I am writing not tell the specifics of the abuse but I
want my story to inform people that there is such a
thing as children molesting children. For those a
victim of being molested by another child, it is real.
It is just like children committing murder, the age
does not matter, the person is still dead.
Molestation is more than physical and sexual. It is
about manipulation, blackmail and power or control. It
is based around making you the victim scared. An adult
can do it and children, believe it or not, are capable
too. There is a big difference in a child being
curious to touch or see another child. When that child
is using their power over you that changes the whole
definition about what they are doing.
For many years I felt that what happened to me was
normal. In my late teen years I felt that it was both
of our faults, because I did not do enough to try to
stop it. I spent most of my life feeling ashamed,
guilty, dirty, different, unworthy, alone, and slutty.
I felt like people could see right through me that I
was a bad person and that no one thought of me in a
good way.
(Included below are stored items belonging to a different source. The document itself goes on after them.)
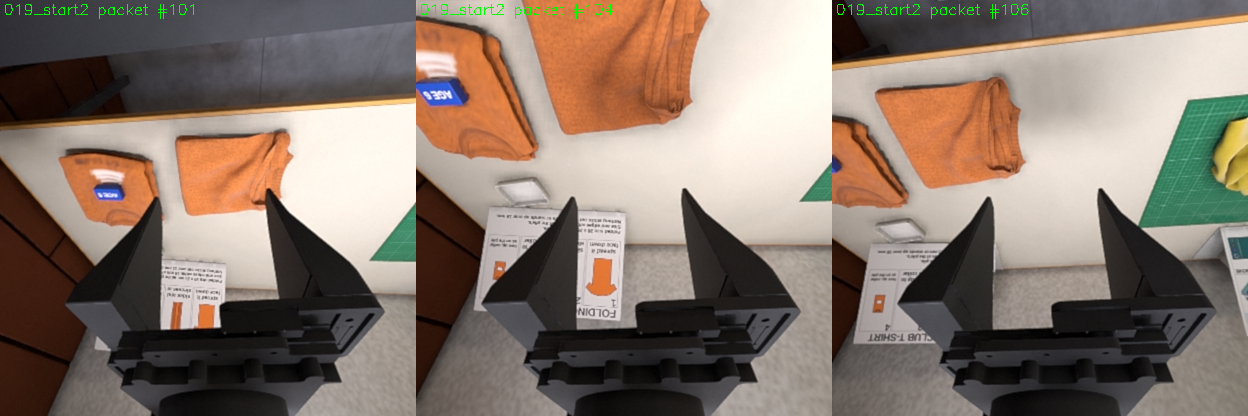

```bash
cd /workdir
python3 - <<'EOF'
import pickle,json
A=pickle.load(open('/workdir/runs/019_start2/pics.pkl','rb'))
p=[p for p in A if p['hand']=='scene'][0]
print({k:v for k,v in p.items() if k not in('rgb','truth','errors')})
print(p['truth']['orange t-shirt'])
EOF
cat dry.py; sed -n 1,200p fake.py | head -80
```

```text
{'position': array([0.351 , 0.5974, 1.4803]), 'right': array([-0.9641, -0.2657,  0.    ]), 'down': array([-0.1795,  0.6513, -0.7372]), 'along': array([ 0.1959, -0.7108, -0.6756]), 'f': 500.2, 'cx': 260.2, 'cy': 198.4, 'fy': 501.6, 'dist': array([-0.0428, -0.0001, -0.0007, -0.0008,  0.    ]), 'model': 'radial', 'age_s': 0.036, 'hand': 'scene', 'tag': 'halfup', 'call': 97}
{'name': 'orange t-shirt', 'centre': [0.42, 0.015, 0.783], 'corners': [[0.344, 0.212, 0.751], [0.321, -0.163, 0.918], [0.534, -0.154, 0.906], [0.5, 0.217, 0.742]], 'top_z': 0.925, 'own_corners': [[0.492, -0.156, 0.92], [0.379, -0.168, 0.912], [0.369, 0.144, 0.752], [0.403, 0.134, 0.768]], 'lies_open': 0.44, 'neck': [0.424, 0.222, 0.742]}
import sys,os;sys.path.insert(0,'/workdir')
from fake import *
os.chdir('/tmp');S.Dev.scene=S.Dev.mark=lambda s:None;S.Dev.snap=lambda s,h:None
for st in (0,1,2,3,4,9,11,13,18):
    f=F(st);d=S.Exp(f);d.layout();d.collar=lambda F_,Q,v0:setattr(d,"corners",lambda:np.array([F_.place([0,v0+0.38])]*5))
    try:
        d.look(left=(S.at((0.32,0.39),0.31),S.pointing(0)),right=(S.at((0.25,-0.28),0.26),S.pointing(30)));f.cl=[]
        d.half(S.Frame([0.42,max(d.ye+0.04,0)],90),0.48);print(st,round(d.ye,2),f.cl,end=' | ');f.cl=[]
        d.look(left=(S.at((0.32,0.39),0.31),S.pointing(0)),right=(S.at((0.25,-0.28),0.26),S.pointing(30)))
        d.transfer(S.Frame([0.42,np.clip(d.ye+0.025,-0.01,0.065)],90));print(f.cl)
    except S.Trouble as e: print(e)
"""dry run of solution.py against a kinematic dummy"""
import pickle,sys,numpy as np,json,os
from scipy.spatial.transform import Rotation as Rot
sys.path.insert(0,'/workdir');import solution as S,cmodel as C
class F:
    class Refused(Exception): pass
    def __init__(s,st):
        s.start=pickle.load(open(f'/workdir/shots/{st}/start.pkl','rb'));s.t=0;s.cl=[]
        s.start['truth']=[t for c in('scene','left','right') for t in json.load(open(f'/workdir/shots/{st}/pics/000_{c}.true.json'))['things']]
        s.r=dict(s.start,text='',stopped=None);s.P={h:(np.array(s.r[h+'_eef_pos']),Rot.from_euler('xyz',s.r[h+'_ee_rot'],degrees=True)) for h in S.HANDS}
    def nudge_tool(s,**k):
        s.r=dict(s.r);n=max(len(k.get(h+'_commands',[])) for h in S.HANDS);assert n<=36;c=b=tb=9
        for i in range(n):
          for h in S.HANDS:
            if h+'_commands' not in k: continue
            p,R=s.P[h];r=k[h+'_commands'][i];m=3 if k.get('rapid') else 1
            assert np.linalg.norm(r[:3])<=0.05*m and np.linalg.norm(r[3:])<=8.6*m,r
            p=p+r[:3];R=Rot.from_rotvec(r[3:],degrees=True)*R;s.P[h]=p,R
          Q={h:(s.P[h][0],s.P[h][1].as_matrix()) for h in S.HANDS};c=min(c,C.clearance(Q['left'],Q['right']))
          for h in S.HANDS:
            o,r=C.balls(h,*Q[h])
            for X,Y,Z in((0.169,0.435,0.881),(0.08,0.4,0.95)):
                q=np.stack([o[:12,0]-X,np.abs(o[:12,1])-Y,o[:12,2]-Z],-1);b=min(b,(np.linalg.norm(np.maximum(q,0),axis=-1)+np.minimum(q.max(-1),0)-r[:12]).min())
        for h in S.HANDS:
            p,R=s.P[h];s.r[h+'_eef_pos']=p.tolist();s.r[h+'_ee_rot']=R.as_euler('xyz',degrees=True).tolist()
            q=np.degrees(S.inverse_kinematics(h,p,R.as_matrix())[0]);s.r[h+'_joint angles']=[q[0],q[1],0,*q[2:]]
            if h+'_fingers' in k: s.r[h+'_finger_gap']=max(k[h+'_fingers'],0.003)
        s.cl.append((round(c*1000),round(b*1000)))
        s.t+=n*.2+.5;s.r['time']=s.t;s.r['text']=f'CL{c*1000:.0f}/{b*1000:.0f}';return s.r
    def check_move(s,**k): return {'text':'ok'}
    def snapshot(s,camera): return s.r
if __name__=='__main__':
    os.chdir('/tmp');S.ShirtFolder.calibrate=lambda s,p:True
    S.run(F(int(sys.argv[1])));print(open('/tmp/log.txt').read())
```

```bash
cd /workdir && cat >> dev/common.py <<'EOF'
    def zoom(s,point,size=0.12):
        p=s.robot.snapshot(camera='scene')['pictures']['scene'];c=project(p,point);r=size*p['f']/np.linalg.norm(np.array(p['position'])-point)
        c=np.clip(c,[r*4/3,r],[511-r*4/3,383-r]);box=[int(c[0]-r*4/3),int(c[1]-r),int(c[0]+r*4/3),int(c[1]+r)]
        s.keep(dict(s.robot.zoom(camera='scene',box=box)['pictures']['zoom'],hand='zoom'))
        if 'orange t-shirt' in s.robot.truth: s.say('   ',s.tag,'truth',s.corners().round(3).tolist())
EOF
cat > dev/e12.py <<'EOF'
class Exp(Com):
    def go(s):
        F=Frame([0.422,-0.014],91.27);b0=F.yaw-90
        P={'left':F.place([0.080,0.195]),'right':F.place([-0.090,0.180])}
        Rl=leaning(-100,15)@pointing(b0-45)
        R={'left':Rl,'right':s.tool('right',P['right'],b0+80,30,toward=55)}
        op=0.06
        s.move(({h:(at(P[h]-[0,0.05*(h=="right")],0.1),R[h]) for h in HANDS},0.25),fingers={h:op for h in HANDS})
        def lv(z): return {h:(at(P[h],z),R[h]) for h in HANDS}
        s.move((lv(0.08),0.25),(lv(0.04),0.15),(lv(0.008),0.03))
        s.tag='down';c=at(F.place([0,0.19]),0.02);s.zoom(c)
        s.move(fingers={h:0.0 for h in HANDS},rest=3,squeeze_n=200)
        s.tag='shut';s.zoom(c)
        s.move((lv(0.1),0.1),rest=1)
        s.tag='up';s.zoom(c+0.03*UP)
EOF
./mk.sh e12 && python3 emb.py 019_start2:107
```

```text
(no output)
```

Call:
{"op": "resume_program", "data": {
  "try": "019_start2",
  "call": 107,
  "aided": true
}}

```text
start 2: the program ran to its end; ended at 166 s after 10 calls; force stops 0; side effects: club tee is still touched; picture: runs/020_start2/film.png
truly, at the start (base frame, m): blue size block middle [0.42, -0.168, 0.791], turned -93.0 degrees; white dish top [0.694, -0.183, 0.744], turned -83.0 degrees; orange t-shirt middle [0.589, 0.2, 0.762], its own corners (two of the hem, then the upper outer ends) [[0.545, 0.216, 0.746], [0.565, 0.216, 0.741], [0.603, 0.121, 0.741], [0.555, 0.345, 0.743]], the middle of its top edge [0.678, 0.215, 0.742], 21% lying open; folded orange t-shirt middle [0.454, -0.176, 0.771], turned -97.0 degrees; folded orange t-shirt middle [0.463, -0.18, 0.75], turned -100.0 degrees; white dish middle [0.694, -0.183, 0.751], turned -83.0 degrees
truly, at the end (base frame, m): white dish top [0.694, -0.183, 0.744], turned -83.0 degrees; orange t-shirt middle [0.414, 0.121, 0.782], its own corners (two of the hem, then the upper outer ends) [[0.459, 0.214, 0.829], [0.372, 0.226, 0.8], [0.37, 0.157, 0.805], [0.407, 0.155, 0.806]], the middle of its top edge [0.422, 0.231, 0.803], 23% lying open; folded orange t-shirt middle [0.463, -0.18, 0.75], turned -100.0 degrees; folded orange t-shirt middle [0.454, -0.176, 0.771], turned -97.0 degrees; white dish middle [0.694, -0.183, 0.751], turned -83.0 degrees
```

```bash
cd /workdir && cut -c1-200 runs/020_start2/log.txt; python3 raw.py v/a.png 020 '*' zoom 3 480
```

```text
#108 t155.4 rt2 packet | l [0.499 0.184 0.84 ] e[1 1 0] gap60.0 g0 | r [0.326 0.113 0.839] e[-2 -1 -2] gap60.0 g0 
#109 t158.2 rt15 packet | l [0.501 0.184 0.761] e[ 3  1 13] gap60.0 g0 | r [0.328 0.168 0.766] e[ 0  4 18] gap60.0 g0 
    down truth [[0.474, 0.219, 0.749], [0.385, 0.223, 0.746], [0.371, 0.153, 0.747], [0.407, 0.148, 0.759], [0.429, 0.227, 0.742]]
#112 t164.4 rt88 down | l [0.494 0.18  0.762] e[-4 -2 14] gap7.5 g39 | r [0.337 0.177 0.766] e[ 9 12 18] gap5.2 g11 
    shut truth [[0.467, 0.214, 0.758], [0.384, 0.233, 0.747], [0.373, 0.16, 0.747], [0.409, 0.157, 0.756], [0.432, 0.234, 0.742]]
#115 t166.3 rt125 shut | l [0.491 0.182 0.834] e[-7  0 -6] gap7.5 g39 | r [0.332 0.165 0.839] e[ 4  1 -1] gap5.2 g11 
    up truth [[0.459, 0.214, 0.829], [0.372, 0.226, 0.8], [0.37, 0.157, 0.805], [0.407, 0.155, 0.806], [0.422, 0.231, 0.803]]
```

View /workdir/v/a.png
I want say I did not feel loved, but rather
not loved enough. I felt like no one really ever had
or would really love the real me. I just had to except
the amount that I could get.
When I was 25 I started dating a man that had a little
girl that was 5 years old. We became very close and
spent a lot of time together. This was when I
realized, hey I was this little girl. Innocent. I
realized that what happened to me was not my fault, I
did not ask for that kind of treatment.
After this kind of realization, I did not know what to
do. I went through many, many emotional rollercoasters
inside myself, because I felt I had no one to talk
about this with. Finally, when I was 28 I met a man
who is now my husband. He was the greatest thing that
ever happened to me. I knew he really loved me for all
of me and I never felt like that before. I had alot of
trouble letting myself get close to him and becoming
vulnerable. That is when I realized I needed some help
and got counseling.
I have been going to counseling for 2 years now and it
has totally changed me for the best. I did not realize
how dead inside I was. I had been like that for so
long I thougt it was normal.
Now my secret is out and I am free. I feel like a big
weight has been lifted off of my back. I hope that
anyone that has been hurt by someone else can find the
inner strength to let it out. You owe it to yourself.
It is the only way to stop it. I know how hard it is
to get yourself to that point of being able to tell.
It took me 24 years and 2 years of counseling to do
it, but once again I say it is the best thing I have
ever done for myself and it can be for you too. Nobody
deserves bad things to happen to them, there are no
excuses for it but it is up to you to make yourself to
believe that. You can then let go of the past and live
in the present and look for the future.